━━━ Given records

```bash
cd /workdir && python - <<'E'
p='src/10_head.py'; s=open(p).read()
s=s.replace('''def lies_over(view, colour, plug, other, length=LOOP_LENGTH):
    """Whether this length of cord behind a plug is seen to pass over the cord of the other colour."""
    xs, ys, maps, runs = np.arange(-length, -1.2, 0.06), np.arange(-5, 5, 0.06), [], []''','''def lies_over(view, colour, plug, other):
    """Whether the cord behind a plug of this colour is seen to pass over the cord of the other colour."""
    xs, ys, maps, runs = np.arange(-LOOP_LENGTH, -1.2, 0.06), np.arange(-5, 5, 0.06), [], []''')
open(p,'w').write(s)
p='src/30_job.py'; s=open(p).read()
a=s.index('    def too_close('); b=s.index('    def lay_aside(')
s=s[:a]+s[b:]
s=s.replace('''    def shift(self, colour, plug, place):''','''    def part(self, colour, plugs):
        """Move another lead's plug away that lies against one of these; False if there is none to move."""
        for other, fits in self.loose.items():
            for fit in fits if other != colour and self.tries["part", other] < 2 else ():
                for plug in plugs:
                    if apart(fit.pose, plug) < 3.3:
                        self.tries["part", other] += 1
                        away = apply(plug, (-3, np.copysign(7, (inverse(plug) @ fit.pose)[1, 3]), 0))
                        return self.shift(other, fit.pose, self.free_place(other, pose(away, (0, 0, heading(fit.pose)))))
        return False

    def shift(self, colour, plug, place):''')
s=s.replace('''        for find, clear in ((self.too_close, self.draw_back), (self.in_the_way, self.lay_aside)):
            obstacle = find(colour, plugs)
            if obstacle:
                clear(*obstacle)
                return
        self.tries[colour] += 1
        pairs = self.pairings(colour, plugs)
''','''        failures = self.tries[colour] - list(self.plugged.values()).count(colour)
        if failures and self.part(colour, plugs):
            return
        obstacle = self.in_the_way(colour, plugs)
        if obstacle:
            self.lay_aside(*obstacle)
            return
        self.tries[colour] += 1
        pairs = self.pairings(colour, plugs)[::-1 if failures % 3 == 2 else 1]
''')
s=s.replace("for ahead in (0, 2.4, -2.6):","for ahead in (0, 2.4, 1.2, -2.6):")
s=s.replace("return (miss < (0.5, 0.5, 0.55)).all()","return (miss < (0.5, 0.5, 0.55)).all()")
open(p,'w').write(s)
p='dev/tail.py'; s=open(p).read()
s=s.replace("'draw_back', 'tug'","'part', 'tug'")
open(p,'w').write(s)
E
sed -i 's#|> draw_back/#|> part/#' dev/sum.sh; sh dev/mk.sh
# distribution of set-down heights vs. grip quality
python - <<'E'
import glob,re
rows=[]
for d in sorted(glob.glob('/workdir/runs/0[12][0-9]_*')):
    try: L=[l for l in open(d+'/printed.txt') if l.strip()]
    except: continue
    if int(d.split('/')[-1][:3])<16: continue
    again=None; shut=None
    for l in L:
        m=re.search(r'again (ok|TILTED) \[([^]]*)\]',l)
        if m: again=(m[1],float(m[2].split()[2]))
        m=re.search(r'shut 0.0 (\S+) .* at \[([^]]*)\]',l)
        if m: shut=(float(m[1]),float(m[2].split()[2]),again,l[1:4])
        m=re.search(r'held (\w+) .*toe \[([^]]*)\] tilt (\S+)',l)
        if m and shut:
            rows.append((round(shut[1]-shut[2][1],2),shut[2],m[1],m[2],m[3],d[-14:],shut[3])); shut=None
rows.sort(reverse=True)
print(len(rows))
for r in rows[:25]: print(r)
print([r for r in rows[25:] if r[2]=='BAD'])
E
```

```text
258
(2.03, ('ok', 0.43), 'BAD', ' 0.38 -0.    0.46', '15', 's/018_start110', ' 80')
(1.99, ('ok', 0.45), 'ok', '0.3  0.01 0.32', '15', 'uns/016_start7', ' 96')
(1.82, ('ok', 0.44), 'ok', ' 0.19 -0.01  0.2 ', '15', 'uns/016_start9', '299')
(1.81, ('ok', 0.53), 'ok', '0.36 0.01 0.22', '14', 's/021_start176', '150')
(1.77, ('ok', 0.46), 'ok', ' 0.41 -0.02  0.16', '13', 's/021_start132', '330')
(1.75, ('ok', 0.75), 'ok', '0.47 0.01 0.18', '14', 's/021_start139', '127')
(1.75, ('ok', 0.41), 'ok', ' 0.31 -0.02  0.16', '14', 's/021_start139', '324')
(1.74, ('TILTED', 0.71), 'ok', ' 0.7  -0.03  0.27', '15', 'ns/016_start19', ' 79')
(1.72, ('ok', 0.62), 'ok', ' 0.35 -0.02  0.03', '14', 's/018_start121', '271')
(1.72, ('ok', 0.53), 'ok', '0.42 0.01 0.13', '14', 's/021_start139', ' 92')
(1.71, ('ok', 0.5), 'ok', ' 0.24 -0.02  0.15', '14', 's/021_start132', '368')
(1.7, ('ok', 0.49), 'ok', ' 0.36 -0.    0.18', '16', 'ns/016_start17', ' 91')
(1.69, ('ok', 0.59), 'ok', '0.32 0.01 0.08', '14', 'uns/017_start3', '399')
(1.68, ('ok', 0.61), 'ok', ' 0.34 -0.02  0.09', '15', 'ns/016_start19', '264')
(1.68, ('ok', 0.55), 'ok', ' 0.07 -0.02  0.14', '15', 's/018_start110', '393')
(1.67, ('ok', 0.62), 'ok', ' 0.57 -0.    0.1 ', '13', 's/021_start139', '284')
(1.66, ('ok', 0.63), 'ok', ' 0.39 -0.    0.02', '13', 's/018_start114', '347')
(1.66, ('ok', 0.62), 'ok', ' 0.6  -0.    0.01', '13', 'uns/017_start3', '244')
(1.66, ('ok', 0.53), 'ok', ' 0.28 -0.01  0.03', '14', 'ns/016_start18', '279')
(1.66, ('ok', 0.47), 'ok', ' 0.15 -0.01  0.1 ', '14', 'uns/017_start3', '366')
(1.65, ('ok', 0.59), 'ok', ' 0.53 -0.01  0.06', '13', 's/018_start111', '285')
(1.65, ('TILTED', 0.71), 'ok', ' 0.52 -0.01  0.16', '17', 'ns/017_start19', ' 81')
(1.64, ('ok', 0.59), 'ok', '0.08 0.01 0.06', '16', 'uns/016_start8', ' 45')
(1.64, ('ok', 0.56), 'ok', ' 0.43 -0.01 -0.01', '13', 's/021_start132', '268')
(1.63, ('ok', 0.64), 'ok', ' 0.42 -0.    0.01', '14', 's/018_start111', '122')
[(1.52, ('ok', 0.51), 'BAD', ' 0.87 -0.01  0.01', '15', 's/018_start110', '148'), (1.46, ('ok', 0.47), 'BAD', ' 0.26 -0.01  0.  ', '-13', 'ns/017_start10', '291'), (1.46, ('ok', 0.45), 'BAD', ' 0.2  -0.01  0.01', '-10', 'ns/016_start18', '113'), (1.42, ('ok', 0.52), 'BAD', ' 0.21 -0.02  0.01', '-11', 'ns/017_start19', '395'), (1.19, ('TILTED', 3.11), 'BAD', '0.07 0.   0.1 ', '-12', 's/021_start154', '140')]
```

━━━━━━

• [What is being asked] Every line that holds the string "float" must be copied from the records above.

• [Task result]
        if m: again=(m[1],float(m[2].split()[2]))
        if m: shut=(float(m[1]),float(m[2].split()[2]),again,l[1:4])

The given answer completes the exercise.